The promise of Internet marketing has always been about measurement.
“It’s the most measurable medium ever!”
“We can make minute measurements of individual behavior!”
“We will finally know which half of our advertising dollar is being wasted!”
But we got it wrong right from the start. That first statement is not true in the least. The Internet may be the most measured, but not the most measurable.
Direct mail is much more measurable.
Direct sales are much more measurable.
Telemarketing is much more measurable.
Infomercials are much more measurable.
Yes, we have more data than ever before, but we’re measuring whatever we can rather than what we should. Click-throughs, page views, and conversion rates are the results of working with the data we have rather than what is important to the enterprise.
We found this wonderful, shiny data shovel and we’ve been digging ourselves deeper and deeper into a hole of improper expectation. We succeeded in getting our online budgets by giving the impression that online advertising and marketing are exact sciences.
We have fervently embraced every new technology and every new data set and hailed them as being so much better than sliced bread.
Advertising clicks delineate impression impact.
Search keywords reveal actual intent.
On-site behavior exposes individual desires.
Social media sentiment delivers exact brand awareness and sentiment.
It just ain’t so.
A last week’s eMetrics Summit in Dusseldorf, Rory Sutherland, vice chairman, Ogilvy Group U.K. brought the point home in his inimitable fashion.

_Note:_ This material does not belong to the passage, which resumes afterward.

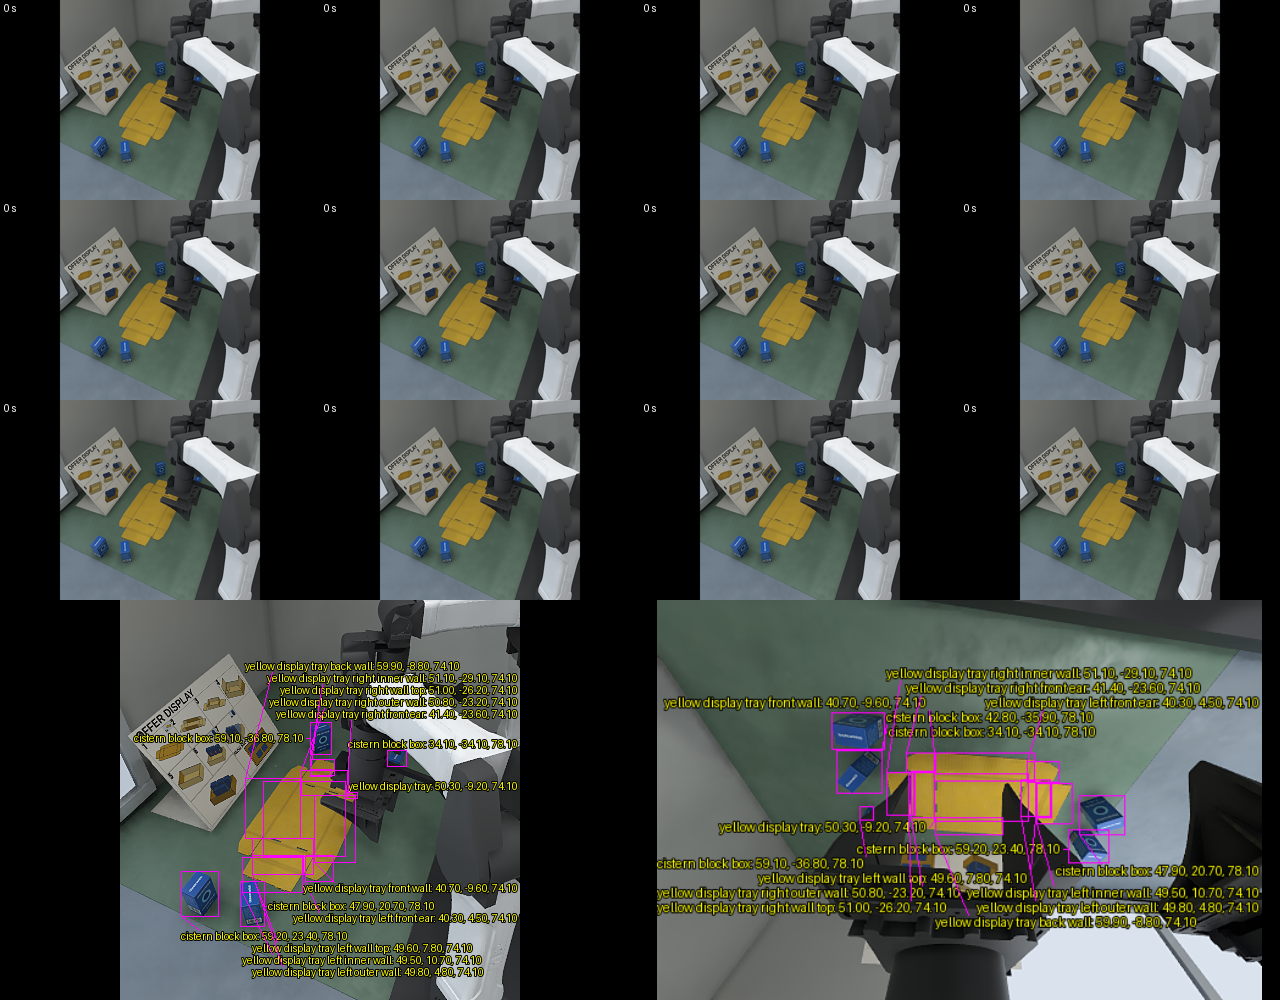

He said, advertising and marketing are not exact sciences. There is not a single answer that is demonstrably the right answer to a given advertising or marketing question. There is no best creative, best list, best medium, or best offer. Humans are not rational. There are too many variables and too many permutations. You can’t tabulate what a person might do with anything that even approaches precision.
And as David Weinberger likes to say, “The universe is analog, messy, complex and subject to many interpretations.”
And while we do not have the luxury of working with constants and laws and certitude, we can still find a great deal of value.
We just have to set the proper level of expectation and get the budget keepers to understand what Bob Page, VP of analytics platforms and delivery at eBay means when he says we are not accountants; we are statisticians. We do not count beans; we deal in probabilities and likelihoods.
If you are comfortable with uncertainty, then you can take the metrics to their logical conclusion. This was the topic of the eMetrics Summit’s sister conference, Predictive Analytics World. That’s where data scientists and higher math types rub shoulders with those who are trying to apply said equations to business problems.
Machine learning and big data heavy lifting do not depend on certainty, but on approximations. They are in the business of building mathematical models of our world in order to make a better guess at who is most likely to buy, who might commit credit card fraud, and what’s the best price spread for insurance plans.
They do not create a documentary photograph of the world – but a model. And as George Box quotably wrote, “All models are wrong, but some are useful. “
Whether you are trying to get more people to engage with your brand, make a bigger splash with the best possible tweet, or increase sales on your website, the miraculous, modern, digital computing machine can extrapolate ad infinitum. But it cannot create the model out of thin air.
Humans are required to decide what ingredients should go into the recipe before the computer oven can cook the results for us. Knowledge, cognition, ingenuity, creativity, and inspiration will always be in demand.
Senior managers will value those traits more than huge data sets once they follow Sutherland’s imperative to use data as an aid to thinking, not a substitute for thinking.